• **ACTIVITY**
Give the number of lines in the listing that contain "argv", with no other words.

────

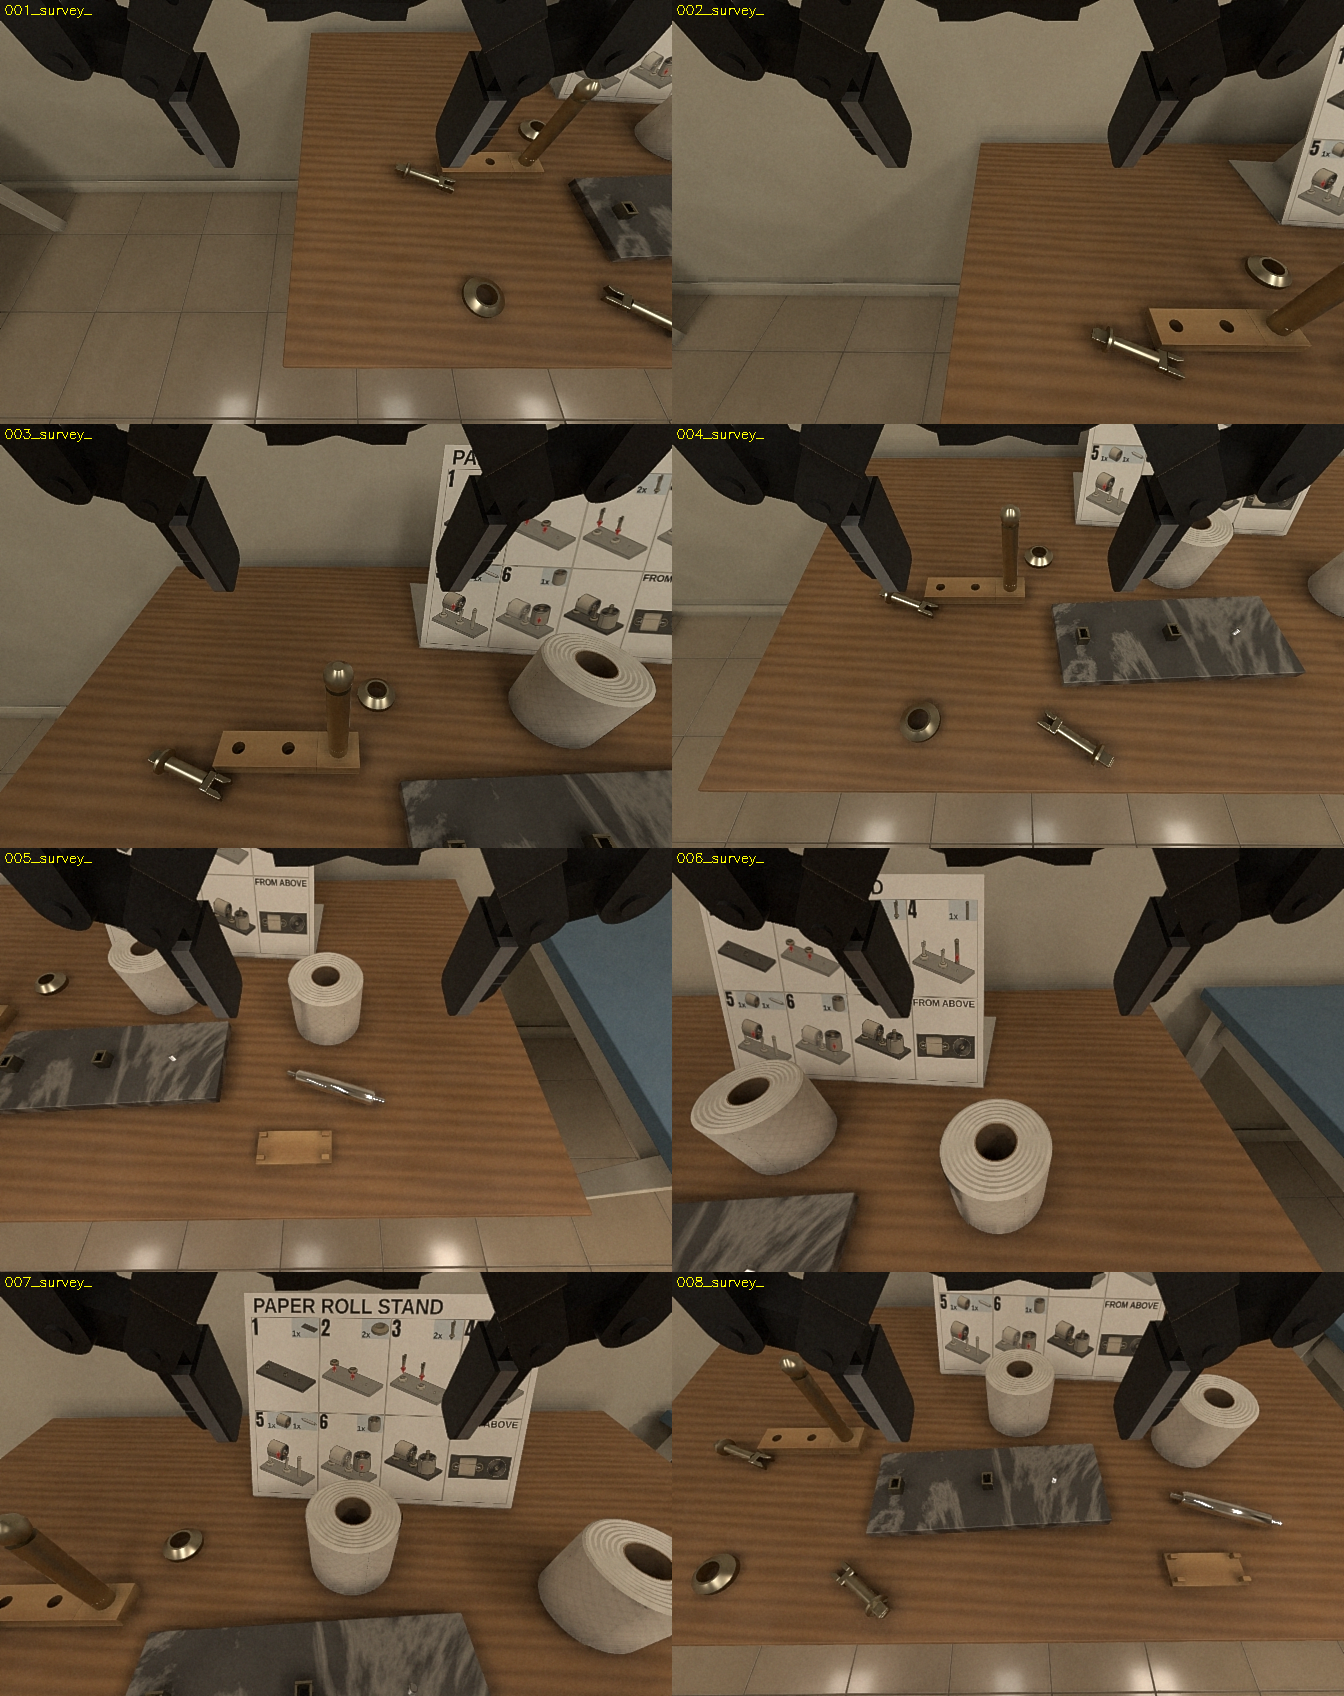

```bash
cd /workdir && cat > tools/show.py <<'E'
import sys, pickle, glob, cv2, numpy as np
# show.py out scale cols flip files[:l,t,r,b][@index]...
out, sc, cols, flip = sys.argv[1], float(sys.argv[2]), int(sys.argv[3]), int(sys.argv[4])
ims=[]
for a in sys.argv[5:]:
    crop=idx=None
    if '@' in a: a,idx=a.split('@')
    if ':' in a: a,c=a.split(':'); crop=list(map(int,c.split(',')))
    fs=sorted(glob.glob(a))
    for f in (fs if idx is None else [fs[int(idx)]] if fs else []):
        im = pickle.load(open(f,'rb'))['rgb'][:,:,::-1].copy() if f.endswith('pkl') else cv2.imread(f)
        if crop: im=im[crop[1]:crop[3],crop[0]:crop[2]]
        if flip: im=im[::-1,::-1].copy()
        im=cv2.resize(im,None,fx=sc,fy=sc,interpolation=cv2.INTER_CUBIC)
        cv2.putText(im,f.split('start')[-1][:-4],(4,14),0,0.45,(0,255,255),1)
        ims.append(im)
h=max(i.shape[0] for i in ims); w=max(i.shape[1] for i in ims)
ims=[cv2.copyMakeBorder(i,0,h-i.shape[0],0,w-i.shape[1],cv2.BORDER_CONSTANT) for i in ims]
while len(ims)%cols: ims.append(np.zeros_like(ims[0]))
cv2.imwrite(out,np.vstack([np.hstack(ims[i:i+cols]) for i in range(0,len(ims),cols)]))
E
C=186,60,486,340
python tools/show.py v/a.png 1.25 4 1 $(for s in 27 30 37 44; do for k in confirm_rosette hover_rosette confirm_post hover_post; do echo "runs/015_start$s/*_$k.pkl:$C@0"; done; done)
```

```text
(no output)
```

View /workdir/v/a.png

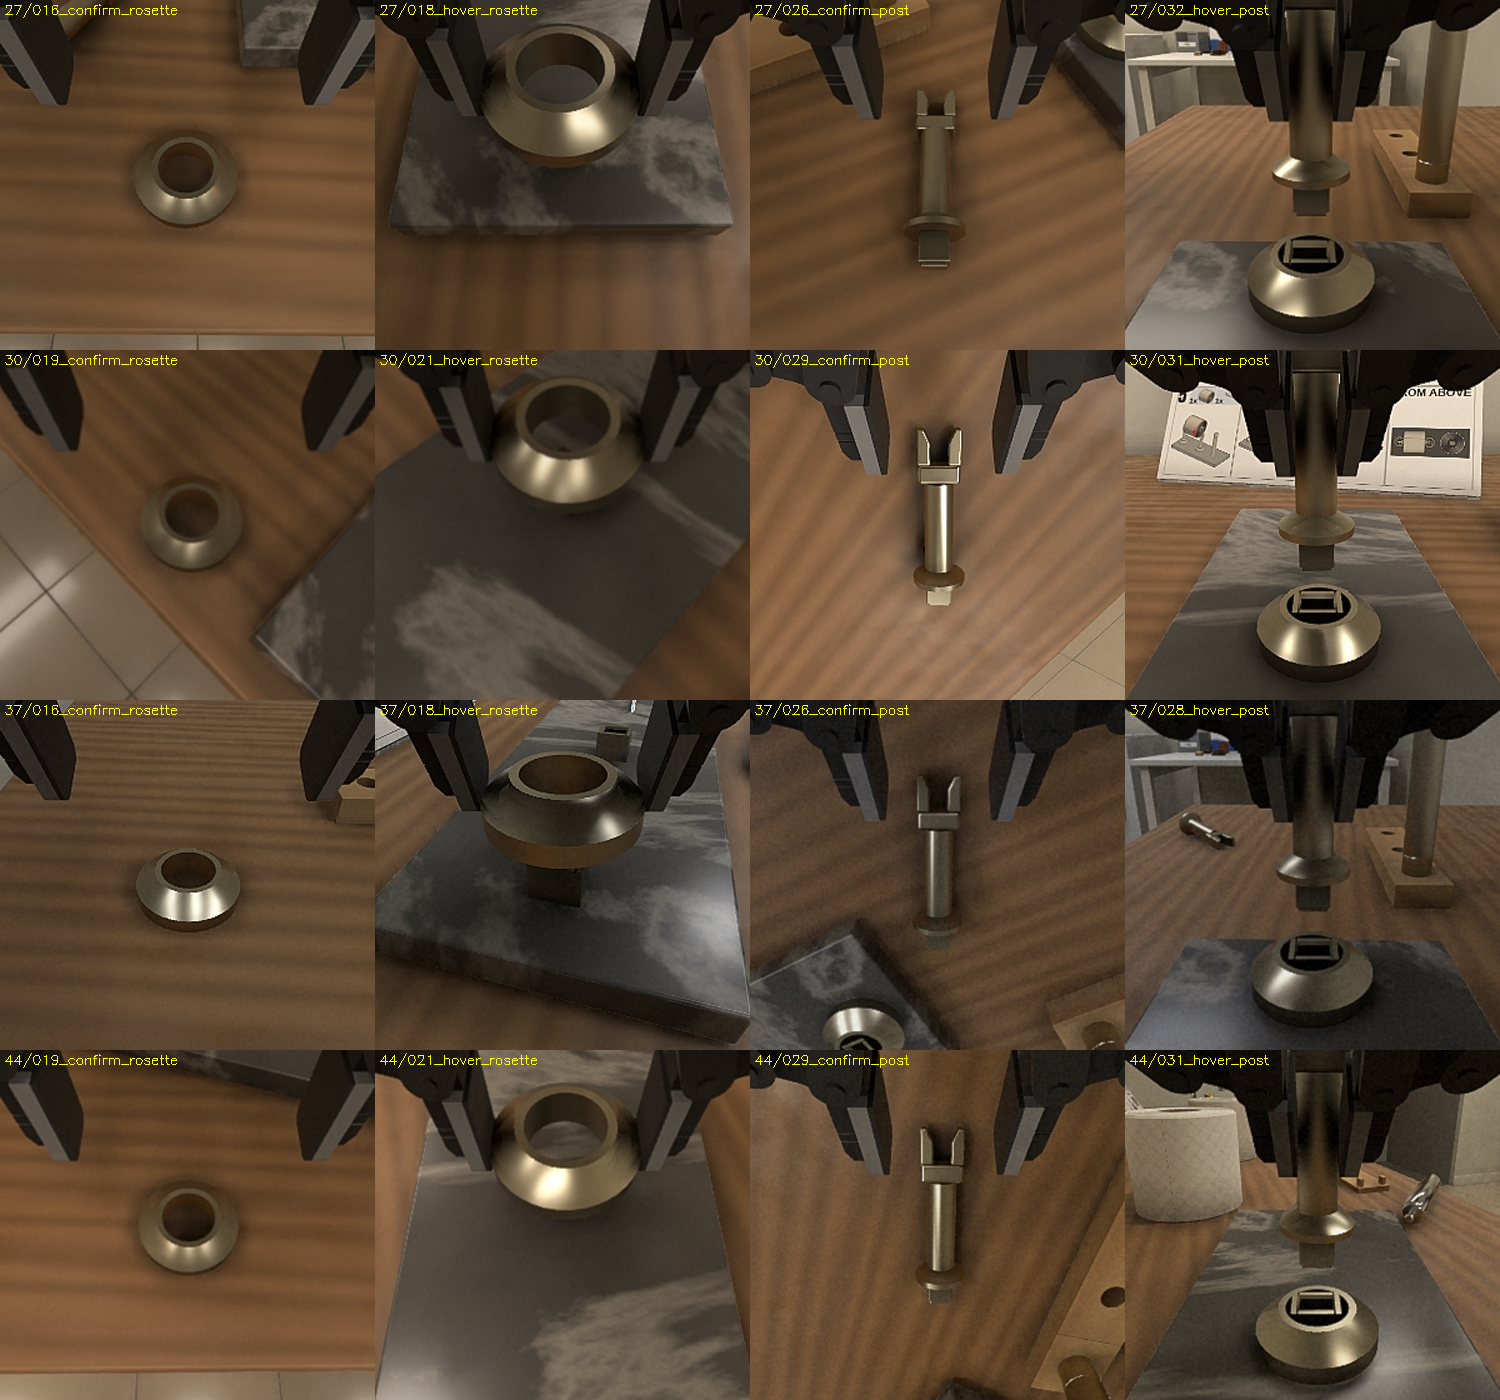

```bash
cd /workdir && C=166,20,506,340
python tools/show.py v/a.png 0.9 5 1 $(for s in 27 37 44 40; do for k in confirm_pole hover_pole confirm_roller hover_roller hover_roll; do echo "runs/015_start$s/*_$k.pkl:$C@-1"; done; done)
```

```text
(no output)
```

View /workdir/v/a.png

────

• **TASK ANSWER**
2